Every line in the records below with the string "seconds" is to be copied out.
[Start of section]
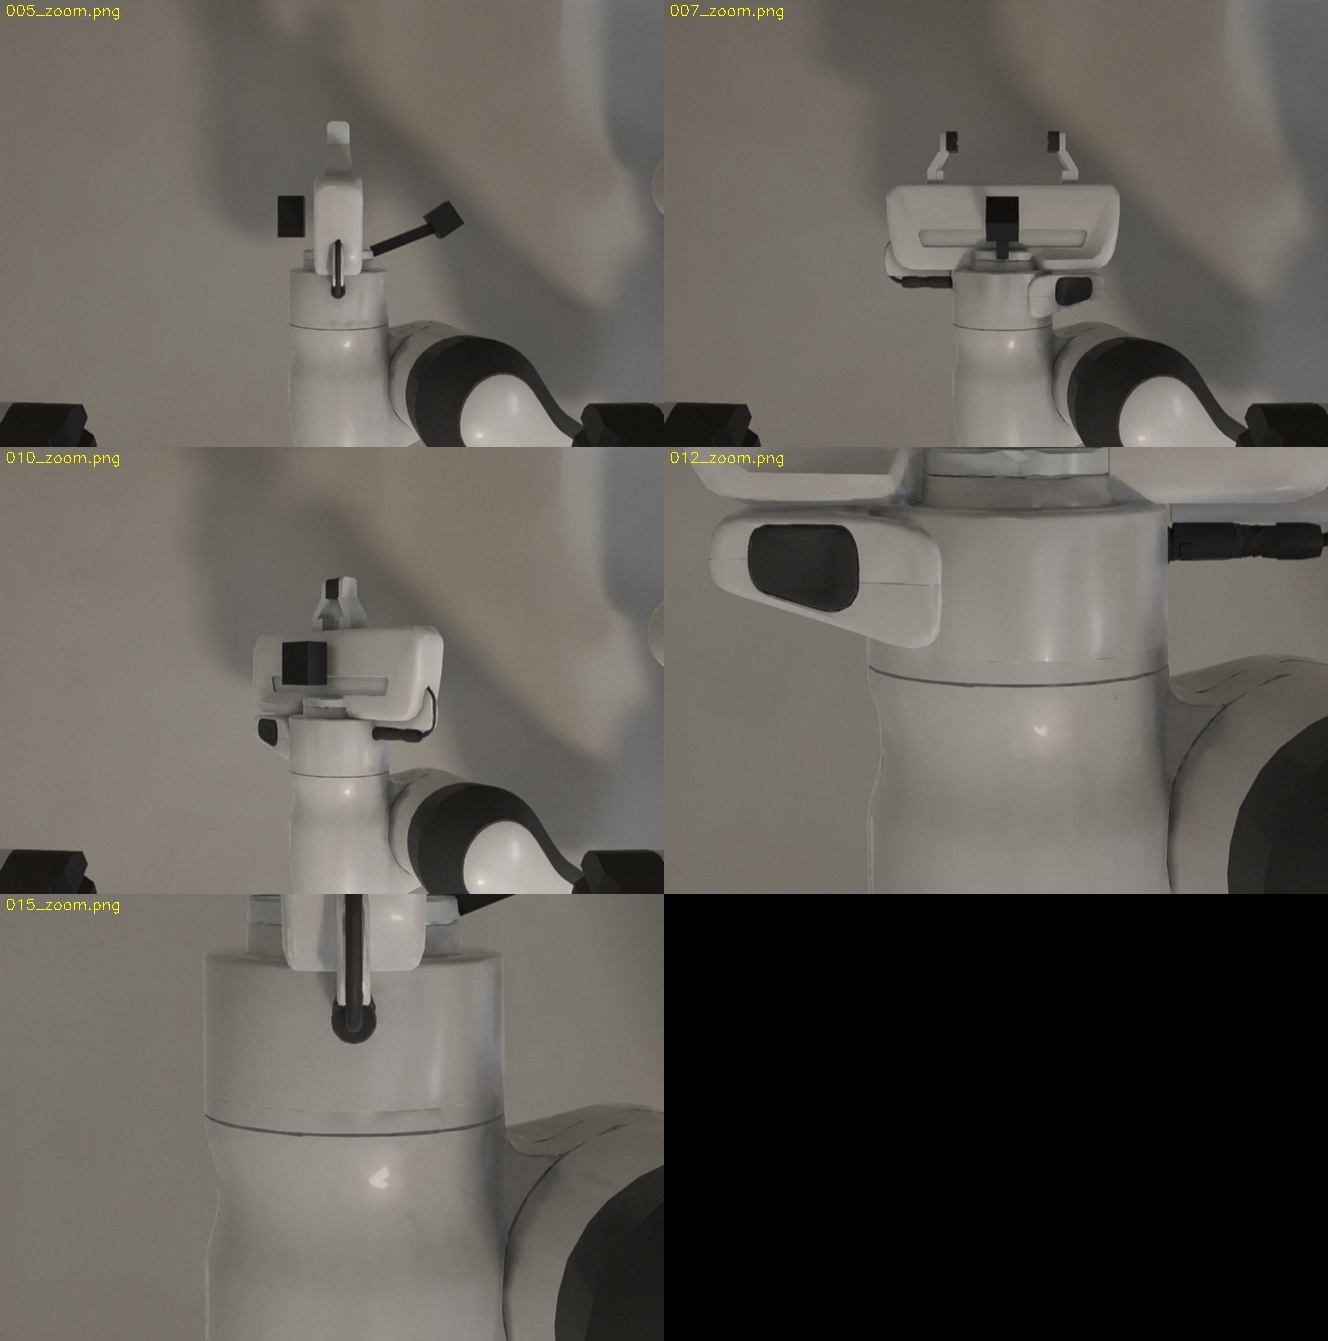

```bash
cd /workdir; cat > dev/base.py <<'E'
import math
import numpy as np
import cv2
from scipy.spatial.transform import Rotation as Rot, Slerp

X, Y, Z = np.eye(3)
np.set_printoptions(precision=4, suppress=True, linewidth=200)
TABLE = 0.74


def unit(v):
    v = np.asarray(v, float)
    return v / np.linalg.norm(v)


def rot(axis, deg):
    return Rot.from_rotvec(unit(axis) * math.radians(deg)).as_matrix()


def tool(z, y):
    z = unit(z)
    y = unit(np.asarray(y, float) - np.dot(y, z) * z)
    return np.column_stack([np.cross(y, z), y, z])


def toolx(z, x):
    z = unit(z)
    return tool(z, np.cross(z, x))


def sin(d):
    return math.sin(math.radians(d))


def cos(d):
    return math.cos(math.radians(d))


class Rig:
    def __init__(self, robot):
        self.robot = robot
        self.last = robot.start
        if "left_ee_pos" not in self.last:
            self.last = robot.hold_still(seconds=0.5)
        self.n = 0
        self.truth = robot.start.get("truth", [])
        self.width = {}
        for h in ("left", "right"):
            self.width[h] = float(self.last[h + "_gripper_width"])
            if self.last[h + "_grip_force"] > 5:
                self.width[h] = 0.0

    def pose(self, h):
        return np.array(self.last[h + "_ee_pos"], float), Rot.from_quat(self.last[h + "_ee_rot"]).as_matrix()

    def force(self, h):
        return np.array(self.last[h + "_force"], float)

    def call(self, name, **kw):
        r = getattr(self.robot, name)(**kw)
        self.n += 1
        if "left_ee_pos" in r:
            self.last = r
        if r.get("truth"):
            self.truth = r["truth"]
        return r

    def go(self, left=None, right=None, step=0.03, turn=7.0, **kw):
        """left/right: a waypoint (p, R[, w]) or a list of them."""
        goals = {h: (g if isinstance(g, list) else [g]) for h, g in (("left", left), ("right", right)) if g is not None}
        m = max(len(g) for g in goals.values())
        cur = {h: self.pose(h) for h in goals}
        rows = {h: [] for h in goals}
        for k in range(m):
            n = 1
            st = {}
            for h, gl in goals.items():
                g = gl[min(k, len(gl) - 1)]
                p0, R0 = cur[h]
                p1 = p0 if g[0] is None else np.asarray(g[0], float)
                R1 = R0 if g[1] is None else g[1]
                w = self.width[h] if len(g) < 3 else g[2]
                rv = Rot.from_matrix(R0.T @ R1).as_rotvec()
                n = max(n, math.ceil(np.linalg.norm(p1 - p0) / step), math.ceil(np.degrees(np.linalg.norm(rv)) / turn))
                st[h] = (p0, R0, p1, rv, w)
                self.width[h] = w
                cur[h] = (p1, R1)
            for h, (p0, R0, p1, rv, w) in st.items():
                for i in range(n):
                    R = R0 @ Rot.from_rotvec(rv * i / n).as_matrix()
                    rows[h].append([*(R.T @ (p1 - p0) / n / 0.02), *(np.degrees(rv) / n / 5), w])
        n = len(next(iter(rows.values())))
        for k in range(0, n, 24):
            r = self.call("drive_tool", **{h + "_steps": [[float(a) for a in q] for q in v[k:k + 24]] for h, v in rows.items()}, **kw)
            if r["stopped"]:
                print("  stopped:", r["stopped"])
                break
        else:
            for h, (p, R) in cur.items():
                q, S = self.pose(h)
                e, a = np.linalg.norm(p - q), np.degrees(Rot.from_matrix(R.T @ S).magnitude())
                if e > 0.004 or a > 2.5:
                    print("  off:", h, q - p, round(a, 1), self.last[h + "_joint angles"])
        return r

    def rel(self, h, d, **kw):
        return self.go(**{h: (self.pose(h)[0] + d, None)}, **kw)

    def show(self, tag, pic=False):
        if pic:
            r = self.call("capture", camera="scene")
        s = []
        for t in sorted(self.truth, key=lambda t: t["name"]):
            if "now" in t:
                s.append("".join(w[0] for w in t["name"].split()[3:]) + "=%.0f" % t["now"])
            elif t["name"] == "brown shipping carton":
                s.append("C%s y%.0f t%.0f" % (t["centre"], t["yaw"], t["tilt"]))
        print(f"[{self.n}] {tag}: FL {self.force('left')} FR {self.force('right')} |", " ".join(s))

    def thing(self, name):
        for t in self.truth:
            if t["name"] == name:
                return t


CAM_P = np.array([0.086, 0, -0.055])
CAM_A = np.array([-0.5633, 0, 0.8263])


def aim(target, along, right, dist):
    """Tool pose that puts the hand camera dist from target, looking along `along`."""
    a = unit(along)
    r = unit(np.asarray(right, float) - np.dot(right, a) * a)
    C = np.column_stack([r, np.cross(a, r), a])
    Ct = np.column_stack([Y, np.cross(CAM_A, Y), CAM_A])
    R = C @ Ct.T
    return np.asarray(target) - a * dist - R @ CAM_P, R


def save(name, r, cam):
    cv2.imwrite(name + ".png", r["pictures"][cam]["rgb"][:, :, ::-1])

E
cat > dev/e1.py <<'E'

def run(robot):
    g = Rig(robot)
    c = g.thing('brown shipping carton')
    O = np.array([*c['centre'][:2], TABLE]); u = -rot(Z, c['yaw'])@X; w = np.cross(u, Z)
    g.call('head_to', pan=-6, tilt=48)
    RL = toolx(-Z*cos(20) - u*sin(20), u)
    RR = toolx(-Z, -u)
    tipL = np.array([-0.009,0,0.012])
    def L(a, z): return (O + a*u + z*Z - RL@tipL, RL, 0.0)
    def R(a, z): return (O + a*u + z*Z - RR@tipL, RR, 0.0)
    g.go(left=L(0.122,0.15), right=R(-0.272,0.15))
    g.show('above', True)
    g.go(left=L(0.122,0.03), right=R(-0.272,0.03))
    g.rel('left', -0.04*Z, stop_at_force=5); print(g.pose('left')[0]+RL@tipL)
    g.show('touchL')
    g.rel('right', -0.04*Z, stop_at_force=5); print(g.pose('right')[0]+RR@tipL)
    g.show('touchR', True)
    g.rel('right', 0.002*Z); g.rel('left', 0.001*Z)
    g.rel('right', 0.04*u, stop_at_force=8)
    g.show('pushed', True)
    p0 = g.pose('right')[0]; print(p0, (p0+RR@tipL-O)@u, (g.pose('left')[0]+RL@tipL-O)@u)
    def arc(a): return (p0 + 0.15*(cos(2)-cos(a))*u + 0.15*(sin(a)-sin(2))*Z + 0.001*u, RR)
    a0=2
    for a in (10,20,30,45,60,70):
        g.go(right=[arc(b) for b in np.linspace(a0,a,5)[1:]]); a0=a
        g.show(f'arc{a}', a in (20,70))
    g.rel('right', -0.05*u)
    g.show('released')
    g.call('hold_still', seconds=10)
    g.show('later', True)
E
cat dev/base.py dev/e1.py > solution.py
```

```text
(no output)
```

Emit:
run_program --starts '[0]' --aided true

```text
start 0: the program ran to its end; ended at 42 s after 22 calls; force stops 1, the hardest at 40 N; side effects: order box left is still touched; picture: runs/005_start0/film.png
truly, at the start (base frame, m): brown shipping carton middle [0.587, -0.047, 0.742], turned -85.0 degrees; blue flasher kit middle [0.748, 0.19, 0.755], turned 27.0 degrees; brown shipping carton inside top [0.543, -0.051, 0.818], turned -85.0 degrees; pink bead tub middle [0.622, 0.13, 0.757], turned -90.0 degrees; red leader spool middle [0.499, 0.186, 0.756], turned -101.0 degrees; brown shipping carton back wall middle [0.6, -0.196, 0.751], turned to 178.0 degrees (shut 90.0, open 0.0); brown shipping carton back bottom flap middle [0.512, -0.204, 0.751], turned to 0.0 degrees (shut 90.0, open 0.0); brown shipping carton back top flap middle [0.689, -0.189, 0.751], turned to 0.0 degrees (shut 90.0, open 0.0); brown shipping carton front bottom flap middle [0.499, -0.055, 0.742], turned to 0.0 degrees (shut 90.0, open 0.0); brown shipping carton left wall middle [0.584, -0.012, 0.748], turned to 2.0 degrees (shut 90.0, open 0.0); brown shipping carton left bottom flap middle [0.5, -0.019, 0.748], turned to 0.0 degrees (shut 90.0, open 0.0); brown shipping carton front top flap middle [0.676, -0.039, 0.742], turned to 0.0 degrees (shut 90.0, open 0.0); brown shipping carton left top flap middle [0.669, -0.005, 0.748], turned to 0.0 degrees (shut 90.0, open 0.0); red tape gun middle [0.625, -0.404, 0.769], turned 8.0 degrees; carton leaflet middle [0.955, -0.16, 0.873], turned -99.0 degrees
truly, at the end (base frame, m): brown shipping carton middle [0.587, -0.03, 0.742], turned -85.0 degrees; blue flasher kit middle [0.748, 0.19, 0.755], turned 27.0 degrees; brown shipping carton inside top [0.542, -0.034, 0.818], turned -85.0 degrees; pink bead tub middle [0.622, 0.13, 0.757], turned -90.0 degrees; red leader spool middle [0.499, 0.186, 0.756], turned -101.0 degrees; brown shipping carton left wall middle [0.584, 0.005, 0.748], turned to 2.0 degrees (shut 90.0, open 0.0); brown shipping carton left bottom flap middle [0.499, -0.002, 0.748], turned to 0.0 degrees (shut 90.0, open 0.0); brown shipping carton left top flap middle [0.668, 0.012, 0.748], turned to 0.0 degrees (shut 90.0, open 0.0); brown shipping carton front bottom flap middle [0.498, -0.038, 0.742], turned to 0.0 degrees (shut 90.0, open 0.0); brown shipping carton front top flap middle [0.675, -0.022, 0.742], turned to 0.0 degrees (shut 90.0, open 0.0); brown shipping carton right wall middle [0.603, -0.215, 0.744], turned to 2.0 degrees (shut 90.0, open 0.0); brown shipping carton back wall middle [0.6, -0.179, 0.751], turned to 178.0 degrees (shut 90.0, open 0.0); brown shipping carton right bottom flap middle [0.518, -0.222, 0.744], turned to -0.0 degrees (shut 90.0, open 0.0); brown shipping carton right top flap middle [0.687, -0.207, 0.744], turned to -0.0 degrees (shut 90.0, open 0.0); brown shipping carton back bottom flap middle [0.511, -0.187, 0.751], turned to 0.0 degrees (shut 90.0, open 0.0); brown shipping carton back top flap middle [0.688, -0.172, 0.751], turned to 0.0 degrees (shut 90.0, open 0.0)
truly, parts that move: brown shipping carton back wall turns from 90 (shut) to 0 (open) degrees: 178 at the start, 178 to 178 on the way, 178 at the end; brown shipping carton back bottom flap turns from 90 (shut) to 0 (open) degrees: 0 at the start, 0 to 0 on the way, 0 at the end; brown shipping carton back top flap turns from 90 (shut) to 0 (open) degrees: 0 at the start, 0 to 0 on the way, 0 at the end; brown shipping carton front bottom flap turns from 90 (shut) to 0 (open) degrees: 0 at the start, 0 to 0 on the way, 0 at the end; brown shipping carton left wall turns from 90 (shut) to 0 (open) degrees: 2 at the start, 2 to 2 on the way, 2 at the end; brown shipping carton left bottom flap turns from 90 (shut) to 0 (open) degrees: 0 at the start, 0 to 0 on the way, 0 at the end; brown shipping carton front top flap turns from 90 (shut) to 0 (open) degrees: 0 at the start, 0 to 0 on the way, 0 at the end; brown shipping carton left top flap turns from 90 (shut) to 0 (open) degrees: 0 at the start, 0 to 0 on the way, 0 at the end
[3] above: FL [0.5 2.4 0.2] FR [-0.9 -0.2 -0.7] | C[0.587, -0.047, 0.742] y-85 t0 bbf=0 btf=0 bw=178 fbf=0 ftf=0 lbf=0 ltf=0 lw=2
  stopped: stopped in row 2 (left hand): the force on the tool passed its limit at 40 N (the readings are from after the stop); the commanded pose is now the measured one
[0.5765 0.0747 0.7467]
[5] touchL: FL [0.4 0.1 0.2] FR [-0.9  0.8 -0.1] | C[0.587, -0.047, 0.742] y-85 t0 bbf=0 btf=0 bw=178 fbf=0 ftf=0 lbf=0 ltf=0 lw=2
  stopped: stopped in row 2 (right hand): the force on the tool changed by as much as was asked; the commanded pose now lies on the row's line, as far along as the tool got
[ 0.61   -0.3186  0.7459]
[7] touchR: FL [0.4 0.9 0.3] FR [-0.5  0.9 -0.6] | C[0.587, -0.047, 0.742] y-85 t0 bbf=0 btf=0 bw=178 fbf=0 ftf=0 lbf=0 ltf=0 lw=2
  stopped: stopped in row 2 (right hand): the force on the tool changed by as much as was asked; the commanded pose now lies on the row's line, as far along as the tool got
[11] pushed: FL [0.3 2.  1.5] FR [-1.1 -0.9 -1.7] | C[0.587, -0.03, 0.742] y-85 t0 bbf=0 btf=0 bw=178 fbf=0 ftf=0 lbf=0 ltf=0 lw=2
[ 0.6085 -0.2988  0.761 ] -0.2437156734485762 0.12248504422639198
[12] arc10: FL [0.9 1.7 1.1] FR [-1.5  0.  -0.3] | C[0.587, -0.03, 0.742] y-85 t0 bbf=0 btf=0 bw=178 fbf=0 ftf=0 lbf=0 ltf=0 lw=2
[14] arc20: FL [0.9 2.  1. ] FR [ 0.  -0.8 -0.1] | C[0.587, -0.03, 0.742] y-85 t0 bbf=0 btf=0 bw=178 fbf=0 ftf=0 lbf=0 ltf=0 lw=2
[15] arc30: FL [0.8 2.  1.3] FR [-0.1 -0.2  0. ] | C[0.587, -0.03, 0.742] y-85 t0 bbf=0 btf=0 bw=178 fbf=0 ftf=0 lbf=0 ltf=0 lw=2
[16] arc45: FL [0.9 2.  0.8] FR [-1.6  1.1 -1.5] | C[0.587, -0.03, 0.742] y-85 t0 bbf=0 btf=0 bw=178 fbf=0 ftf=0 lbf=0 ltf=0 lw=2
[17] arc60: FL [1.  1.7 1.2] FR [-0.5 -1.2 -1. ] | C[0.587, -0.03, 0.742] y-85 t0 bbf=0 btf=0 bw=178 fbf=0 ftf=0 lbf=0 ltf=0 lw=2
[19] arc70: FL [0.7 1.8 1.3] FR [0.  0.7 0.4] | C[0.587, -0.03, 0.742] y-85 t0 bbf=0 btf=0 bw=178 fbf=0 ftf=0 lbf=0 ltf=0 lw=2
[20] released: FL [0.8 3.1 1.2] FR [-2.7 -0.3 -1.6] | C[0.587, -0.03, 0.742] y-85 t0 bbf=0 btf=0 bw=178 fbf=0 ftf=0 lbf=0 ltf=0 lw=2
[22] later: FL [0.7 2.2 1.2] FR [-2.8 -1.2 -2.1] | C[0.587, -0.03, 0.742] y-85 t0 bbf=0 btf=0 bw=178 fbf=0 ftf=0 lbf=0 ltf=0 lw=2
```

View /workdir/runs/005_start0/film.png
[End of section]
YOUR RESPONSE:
            self.last = robot.hold_still(seconds=0.5)
    g.call('hold_still', seconds=10)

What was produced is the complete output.